Já estamos presenciando a construção de grandes projetos de madeira no Chile, como o edifício corporativo da CMPC em Los Angeles. A Arauco também realizou um concurso para construir sua sede em Concepción.

Os primeiros arranha-céus de madeira já foram construídos em todo o mundo. Na Noruega, uma torre de 80 metros de altura foi construída inteiramente de madeira. Outros arranha-céus estão em construção em Londres, nos Estados Unidos e no Japão. No Japão, há um projeto para construir um edifício de 350 metros de altura em Tóquio, 90% do qual será de madeira, com previsão de conclusão até 2041.

Novos produtos, como a madeira laminada cruzada (CLT), permitem a construção de peças altamente precisas, que podem ser produzidas em massa e montadas no local. Isso leva, em média, um terço do tempo que levaria para fazer o mesmo com concreto e ferro.

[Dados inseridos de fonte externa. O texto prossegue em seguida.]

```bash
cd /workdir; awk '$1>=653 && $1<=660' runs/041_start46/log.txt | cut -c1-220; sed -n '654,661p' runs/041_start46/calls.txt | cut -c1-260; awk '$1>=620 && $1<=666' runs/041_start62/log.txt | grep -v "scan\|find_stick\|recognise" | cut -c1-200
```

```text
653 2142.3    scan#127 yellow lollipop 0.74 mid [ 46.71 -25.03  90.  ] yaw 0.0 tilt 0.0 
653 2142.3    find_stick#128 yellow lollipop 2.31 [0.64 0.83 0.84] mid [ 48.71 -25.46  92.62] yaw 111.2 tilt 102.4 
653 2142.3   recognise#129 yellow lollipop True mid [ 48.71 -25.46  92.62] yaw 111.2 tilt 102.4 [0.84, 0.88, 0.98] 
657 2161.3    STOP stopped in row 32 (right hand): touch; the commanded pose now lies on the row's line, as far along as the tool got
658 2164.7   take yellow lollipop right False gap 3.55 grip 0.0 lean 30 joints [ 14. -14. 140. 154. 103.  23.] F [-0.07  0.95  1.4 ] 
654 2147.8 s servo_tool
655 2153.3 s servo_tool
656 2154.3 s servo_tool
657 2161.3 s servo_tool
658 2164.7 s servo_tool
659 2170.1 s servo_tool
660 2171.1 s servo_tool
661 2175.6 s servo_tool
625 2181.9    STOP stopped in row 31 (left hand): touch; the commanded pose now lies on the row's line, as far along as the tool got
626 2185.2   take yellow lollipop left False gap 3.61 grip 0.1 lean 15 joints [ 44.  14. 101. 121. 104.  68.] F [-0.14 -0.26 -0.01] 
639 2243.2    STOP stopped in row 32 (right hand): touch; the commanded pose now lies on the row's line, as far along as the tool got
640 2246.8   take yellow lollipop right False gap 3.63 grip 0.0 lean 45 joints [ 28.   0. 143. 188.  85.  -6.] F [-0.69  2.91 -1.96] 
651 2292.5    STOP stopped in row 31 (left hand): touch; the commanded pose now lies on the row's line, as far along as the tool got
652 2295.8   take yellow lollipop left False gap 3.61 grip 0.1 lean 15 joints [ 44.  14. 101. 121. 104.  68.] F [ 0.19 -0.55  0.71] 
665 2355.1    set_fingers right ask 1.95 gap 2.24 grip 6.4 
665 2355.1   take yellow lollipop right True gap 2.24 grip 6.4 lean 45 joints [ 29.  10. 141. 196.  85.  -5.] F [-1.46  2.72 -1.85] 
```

Apesar de todas essas evidências, a verdade é que não estamos totalmente convencidos das vantagens da madeira. Continuamos falando de "construção leve" como algo precário ou de menor qualidade. A madeira é frequentemente reservada para segundas residências, mas não para a residência principal. Há, sem dúvida, uma questão cultural a ser abordada, relacionada aos padrões de construção. Se aspiramos a ser líderes no uso da madeira, devemos valorizá-la adequadamente: um material nobre e sustentável.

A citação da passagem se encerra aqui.